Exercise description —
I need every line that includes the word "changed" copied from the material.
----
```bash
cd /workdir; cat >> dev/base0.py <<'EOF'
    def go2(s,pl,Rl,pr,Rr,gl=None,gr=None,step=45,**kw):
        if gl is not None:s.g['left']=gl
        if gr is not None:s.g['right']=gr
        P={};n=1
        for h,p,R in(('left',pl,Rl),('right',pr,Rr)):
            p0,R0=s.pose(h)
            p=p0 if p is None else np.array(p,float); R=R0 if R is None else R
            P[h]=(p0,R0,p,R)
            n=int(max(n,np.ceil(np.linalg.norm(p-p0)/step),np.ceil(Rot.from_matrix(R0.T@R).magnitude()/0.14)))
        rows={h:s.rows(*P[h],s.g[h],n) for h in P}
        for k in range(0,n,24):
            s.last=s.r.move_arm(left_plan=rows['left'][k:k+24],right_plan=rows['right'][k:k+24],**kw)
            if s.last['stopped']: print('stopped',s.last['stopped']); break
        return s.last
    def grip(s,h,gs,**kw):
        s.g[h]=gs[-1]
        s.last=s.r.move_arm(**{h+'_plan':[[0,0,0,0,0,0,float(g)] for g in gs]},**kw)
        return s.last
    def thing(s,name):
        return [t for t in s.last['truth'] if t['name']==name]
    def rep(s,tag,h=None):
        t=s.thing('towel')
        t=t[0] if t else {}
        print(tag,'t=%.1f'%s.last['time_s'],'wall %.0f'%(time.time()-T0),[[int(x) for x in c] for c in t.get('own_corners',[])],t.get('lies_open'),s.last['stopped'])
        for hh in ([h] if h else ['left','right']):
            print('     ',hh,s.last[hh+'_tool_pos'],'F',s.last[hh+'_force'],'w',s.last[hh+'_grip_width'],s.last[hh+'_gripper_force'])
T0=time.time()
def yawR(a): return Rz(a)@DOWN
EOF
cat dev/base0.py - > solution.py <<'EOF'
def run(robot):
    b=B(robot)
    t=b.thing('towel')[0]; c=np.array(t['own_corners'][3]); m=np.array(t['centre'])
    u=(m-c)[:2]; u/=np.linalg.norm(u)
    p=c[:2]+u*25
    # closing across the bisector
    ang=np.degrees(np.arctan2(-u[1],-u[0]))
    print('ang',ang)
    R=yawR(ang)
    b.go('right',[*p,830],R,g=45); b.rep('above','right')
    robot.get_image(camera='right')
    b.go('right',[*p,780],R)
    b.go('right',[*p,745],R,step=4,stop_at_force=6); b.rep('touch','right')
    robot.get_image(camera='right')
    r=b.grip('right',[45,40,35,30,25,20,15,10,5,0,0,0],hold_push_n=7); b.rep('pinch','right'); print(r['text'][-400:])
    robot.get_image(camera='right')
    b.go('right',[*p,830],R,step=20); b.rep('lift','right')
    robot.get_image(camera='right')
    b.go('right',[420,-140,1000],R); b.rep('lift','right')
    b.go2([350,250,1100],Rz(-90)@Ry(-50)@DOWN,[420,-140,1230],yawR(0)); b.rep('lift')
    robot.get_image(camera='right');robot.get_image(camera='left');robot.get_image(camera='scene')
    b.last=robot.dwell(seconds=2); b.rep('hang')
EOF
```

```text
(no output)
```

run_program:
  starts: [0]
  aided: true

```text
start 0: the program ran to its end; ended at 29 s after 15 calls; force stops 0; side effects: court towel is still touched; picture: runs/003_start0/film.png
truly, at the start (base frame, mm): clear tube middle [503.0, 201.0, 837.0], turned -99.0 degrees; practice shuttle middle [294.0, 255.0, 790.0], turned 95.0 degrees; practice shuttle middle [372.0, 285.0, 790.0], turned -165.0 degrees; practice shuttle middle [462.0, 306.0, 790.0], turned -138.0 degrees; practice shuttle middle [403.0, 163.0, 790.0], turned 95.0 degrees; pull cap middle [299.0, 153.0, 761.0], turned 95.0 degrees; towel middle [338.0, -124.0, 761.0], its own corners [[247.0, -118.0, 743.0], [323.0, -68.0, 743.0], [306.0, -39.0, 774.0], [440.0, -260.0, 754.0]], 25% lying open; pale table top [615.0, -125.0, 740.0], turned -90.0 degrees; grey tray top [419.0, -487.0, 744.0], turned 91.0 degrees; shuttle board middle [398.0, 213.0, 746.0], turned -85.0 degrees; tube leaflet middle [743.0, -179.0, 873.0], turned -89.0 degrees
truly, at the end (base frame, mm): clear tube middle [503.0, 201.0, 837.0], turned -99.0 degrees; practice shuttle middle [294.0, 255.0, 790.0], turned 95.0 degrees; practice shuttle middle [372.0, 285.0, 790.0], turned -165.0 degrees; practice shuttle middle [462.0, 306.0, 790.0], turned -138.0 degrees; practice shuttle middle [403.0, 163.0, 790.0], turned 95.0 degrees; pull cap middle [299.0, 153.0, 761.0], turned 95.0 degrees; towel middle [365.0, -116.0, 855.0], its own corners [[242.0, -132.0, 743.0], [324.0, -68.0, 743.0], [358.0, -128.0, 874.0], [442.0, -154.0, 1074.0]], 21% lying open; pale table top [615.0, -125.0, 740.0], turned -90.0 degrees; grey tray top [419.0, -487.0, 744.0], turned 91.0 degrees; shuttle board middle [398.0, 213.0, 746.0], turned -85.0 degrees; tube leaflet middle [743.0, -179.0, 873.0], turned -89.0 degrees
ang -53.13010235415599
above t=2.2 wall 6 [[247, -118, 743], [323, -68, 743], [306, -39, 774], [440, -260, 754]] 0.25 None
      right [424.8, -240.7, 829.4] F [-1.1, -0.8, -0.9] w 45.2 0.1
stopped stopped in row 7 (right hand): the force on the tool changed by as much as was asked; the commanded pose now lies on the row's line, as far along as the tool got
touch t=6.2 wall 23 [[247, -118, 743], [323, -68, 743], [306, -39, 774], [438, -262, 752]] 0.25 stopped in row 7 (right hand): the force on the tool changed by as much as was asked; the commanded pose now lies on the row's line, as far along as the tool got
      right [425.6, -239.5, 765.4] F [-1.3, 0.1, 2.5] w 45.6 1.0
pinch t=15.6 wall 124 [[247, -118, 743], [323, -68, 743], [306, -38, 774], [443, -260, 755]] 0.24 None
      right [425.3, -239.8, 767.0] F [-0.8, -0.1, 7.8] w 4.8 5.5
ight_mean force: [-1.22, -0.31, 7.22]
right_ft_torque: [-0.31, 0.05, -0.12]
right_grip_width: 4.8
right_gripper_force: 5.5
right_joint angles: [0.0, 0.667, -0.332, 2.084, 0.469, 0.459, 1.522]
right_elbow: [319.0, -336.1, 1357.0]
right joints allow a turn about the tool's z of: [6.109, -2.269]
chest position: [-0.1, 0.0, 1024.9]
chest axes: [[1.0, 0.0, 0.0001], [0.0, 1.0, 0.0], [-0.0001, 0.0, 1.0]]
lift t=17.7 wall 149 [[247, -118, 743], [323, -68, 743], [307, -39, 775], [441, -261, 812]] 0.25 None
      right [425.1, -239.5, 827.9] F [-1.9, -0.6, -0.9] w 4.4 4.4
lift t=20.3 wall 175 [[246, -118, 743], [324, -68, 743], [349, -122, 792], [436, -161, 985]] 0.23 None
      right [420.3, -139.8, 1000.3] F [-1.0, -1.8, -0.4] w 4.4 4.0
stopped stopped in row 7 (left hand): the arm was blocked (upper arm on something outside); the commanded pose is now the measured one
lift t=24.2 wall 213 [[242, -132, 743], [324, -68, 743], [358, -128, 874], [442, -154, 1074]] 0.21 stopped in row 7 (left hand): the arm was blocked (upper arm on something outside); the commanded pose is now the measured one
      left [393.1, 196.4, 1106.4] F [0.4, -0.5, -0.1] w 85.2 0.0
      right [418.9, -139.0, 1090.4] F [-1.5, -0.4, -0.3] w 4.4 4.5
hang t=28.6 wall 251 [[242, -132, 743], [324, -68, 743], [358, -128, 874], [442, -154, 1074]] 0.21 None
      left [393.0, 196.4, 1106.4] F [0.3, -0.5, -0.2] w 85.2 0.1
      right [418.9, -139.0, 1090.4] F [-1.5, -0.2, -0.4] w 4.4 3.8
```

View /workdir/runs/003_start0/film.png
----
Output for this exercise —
stopped stopped in row 7 (right hand): the force on the tool changed by as much as was asked; the commanded pose now lies on the row's line, as far along as the tool got
touch t=6.2 wall 23 [[247, -118, 743], [323, -68, 743], [306, -39, 774], [438, -262, 752]] 0.25 stopped in row 7 (right hand): the force on the tool changed by as much as was asked; the commanded pose now lies on the row's line, as far along as the tool got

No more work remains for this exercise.